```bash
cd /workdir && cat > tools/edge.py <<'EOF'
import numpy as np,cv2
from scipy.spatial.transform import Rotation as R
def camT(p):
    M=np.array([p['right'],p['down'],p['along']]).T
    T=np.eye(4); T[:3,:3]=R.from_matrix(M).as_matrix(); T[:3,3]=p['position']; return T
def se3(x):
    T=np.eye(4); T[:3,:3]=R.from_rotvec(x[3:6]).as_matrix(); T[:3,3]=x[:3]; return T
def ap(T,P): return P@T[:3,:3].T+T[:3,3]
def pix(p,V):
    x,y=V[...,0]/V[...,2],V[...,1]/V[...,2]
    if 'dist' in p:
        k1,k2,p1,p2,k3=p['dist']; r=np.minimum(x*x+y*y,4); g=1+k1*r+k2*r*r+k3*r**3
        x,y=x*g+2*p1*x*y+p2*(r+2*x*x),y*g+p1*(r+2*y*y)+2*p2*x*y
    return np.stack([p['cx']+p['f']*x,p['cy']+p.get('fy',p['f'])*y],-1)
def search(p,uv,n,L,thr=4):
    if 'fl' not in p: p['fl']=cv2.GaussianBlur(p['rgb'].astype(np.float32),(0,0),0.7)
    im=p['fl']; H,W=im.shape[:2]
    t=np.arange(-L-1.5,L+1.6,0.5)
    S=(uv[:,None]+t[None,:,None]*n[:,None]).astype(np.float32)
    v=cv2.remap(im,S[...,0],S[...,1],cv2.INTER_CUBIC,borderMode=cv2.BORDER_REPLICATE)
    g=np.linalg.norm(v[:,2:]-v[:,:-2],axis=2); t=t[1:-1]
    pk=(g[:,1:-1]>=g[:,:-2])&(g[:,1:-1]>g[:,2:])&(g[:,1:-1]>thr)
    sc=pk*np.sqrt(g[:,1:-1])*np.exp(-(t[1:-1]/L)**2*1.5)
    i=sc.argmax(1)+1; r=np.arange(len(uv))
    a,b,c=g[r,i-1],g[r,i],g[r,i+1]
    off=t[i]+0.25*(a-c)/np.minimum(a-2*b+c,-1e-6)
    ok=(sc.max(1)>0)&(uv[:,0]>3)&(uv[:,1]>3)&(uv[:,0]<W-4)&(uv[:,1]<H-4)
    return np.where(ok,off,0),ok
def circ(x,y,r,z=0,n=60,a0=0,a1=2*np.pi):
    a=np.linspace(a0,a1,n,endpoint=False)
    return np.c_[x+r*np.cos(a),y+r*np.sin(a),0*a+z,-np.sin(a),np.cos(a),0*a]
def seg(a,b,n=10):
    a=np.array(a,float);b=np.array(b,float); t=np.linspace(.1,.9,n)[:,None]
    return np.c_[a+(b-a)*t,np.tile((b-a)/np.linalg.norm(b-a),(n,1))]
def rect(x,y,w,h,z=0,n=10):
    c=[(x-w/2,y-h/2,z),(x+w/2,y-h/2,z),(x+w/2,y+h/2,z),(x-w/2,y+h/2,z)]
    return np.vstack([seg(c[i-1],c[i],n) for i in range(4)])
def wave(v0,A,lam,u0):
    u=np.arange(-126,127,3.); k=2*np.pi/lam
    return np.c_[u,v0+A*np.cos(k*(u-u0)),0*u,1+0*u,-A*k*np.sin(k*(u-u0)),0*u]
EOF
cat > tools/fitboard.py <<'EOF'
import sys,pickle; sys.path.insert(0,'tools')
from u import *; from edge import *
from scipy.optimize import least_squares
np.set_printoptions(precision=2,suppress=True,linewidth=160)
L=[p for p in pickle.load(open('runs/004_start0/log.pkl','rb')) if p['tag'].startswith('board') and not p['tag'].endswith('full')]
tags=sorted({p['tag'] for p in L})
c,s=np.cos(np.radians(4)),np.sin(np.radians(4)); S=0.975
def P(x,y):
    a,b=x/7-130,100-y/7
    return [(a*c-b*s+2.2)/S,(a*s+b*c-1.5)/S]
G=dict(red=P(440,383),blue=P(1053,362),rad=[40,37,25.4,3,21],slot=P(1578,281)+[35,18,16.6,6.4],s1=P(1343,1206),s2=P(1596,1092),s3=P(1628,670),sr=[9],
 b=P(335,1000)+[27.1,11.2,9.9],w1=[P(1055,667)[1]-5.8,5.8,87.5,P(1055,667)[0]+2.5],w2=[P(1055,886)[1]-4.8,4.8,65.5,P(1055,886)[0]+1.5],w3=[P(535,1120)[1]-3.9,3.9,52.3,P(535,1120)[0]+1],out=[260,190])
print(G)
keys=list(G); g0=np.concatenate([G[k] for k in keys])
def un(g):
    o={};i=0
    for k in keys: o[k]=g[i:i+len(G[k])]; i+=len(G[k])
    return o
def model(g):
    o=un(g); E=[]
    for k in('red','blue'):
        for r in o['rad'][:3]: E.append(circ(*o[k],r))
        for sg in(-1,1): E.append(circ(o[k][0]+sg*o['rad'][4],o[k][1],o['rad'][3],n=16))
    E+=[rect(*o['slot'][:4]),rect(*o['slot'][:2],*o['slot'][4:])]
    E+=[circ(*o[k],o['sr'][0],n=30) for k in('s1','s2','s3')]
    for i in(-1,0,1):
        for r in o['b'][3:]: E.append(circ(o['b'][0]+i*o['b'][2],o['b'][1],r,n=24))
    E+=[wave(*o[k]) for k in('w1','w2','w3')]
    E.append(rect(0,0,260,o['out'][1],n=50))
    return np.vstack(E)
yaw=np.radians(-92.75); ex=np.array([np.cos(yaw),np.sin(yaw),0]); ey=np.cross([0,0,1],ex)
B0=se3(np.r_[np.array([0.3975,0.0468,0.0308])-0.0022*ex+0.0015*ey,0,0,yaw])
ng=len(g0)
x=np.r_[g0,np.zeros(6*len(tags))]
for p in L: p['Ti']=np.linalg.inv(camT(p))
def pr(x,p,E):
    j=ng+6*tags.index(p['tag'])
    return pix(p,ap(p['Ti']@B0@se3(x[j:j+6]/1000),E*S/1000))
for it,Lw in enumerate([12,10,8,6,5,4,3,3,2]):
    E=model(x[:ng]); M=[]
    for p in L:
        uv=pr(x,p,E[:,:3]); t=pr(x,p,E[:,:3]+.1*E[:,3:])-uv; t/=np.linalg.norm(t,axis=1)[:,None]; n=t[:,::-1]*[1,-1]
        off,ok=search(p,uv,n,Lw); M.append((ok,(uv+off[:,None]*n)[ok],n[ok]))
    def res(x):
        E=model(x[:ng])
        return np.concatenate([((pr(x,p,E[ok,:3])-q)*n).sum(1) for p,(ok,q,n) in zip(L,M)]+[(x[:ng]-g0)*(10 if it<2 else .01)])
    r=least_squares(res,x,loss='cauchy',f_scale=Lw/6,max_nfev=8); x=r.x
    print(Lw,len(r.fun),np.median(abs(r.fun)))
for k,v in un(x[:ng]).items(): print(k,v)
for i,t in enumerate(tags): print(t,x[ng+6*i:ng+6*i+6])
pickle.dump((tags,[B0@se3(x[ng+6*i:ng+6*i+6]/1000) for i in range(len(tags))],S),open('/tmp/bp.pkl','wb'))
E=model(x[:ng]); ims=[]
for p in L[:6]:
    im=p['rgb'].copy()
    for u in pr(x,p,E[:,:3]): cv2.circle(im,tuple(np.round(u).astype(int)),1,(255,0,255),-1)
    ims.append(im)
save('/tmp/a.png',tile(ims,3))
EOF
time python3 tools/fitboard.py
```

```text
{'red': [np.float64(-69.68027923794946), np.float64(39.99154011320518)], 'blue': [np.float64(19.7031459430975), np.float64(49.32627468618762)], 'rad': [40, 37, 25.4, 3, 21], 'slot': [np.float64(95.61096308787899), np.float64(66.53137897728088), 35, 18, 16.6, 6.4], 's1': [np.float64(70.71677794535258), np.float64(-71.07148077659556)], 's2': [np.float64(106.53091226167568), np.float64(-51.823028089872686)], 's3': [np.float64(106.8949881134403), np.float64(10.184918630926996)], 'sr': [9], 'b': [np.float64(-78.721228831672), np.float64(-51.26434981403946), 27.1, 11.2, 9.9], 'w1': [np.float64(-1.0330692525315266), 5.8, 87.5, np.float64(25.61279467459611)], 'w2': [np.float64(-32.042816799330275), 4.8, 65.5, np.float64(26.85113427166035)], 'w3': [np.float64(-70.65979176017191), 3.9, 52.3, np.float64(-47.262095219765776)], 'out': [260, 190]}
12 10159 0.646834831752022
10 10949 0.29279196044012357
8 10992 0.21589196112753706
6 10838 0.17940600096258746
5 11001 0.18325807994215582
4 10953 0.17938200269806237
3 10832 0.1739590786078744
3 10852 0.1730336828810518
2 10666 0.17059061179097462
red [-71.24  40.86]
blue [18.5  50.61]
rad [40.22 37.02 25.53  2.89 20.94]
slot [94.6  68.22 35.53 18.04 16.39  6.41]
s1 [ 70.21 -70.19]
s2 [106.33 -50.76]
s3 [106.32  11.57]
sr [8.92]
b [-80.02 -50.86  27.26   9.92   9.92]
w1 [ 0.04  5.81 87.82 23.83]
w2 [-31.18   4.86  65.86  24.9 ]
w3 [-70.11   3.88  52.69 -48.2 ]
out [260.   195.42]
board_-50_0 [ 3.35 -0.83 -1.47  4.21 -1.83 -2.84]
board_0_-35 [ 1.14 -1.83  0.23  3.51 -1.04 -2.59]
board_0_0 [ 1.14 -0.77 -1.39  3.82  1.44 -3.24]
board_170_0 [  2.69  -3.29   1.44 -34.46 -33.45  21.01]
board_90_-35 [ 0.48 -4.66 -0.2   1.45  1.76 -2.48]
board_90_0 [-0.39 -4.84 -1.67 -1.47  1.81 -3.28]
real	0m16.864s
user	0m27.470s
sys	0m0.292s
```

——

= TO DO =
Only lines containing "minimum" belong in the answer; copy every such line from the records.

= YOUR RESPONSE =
        k1,k2,p1,p2,k3=p['dist']; r=np.minimum(x*x+y*y,4); g=1+k1*r+k2*r*r+k3*r**3
    off=t[i]+0.25*(a-c)/np.minimum(a-2*b+c,-1e-6)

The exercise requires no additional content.